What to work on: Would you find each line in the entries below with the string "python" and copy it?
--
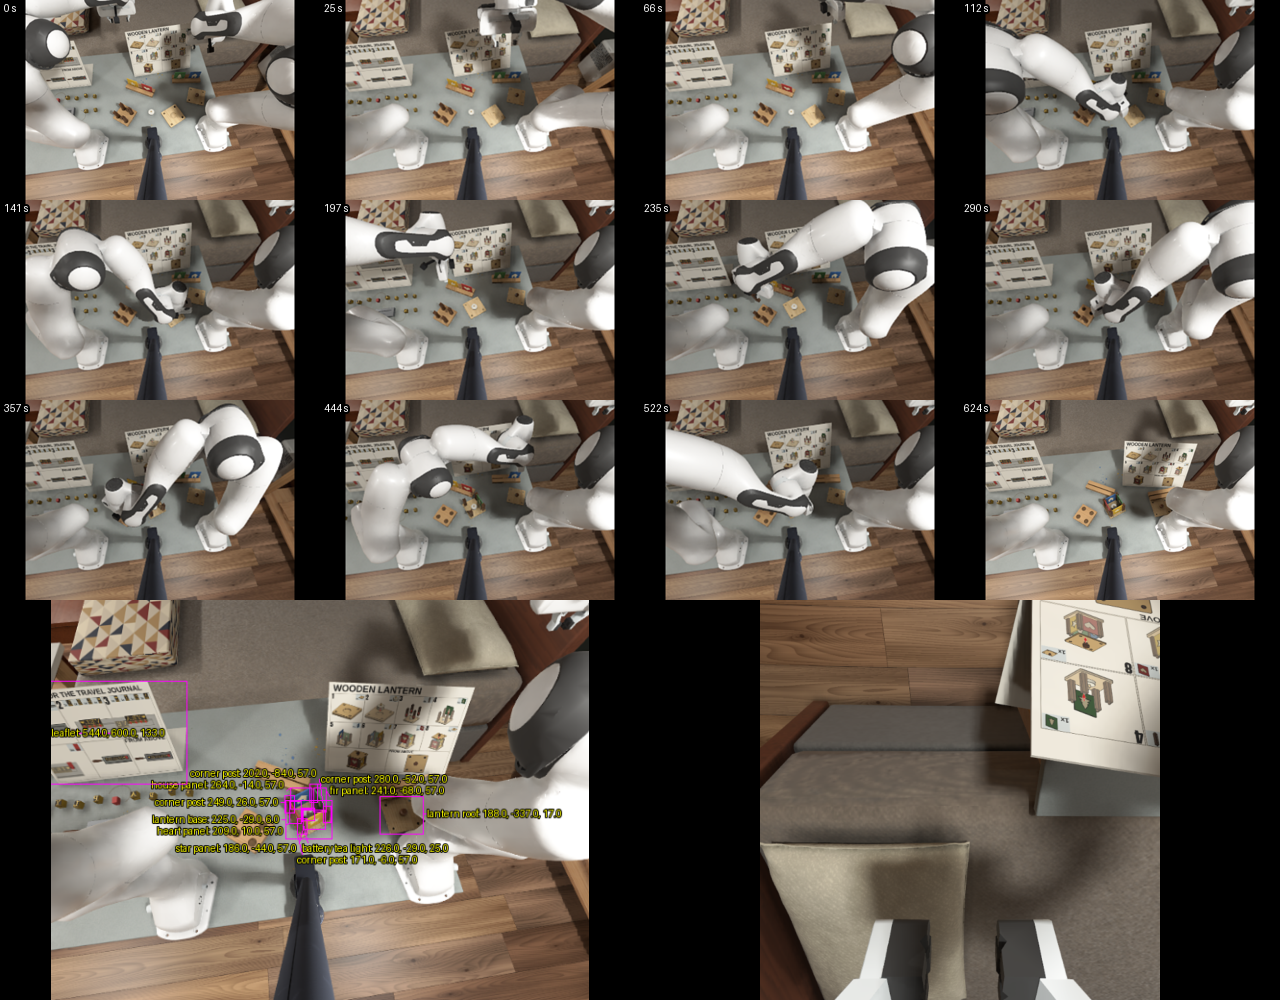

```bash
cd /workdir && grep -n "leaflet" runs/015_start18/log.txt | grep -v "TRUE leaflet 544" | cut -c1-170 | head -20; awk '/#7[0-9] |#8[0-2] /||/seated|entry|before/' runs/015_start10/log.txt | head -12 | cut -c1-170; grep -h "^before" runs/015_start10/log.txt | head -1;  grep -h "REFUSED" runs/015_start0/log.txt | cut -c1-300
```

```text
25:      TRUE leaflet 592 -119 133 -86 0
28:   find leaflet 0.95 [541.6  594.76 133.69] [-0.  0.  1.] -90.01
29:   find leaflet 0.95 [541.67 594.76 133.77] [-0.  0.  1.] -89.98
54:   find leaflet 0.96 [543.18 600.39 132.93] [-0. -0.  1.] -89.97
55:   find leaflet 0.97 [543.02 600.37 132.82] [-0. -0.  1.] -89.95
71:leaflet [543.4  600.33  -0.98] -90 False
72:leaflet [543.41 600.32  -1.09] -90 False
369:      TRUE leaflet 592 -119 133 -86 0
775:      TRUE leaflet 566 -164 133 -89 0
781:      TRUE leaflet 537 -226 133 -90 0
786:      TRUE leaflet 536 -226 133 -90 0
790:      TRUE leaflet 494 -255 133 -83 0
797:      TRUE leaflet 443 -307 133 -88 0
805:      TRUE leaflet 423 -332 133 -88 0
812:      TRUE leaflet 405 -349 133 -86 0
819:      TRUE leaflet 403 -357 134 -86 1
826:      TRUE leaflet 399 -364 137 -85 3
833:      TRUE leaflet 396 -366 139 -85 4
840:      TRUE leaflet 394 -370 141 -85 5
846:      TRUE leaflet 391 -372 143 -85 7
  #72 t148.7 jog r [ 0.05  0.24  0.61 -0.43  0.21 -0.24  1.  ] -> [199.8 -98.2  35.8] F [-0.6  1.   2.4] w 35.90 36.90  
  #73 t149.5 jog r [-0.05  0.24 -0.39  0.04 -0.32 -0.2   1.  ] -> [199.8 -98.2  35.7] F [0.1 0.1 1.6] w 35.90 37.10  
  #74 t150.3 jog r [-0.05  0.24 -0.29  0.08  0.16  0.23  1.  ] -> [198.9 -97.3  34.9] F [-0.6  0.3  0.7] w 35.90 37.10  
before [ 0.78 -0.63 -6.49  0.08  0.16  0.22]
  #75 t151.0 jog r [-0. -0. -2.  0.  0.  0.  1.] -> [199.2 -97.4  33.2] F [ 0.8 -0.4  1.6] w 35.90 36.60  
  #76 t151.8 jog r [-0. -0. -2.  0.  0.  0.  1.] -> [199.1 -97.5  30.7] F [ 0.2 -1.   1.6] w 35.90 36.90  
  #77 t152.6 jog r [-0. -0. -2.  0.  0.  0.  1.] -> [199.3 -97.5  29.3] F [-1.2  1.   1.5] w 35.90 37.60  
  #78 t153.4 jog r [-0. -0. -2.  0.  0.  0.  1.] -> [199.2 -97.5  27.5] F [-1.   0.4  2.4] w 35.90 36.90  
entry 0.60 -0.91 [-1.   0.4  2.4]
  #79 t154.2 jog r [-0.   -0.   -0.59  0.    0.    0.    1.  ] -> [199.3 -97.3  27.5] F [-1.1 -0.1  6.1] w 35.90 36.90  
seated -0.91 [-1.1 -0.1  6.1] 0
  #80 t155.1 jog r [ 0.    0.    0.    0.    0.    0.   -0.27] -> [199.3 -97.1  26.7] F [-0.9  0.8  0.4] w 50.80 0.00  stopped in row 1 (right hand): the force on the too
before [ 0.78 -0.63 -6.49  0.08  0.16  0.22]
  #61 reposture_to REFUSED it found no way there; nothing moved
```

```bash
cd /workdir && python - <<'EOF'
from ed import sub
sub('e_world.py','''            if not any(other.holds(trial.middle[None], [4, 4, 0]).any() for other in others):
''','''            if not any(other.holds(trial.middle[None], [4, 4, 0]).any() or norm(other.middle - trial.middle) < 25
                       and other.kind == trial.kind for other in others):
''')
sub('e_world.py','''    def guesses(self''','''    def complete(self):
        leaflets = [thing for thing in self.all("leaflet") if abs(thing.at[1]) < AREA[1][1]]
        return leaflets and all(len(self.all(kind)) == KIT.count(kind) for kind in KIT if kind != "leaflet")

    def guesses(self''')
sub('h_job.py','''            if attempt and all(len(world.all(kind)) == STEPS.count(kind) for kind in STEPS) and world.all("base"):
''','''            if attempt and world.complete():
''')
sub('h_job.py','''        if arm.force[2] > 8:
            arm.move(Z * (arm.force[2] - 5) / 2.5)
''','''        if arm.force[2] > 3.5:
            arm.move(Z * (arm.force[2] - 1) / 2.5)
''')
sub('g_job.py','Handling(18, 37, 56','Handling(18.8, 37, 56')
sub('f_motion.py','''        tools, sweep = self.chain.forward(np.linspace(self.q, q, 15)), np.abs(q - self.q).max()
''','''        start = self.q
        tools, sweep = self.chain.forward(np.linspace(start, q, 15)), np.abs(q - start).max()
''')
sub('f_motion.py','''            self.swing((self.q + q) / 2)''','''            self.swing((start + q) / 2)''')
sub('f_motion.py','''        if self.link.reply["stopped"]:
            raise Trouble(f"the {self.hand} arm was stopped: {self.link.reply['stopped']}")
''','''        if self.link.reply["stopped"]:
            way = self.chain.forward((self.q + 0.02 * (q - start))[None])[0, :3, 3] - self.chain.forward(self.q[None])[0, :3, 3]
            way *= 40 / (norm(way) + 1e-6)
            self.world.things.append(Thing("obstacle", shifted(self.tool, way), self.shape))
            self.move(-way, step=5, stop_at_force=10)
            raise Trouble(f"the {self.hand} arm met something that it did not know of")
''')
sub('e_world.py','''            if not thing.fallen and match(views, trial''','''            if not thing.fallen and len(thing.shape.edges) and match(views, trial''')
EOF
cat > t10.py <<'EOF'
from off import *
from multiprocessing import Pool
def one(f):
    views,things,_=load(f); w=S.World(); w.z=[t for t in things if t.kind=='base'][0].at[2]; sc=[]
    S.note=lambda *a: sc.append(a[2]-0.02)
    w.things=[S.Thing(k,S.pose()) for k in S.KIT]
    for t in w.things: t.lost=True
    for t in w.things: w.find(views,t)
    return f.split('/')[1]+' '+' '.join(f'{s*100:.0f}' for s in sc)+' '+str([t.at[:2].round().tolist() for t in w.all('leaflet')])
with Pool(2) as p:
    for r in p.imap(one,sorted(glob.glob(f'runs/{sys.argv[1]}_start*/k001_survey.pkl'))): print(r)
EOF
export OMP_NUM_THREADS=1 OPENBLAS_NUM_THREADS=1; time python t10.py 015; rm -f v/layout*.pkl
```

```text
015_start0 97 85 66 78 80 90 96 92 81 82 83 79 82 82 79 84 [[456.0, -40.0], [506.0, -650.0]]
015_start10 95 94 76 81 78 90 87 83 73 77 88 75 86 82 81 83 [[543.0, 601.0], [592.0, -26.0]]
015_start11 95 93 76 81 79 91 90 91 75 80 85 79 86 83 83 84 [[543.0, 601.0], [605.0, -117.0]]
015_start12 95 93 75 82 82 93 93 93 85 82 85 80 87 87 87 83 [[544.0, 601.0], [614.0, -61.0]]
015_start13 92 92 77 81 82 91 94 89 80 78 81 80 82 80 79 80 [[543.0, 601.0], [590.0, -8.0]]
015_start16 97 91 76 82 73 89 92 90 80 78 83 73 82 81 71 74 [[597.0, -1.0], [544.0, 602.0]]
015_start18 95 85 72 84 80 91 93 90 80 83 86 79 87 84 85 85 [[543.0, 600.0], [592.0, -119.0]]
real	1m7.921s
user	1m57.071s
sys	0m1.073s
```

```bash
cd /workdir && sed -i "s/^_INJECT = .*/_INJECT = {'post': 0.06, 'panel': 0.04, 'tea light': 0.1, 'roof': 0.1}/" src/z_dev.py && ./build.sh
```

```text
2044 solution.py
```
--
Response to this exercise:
cd /workdir && python - <<'EOF'
export OMP_NUM_THREADS=1 OPENBLAS_NUM_THREADS=1; time python t10.py 015; rm -f v/layout*.pkl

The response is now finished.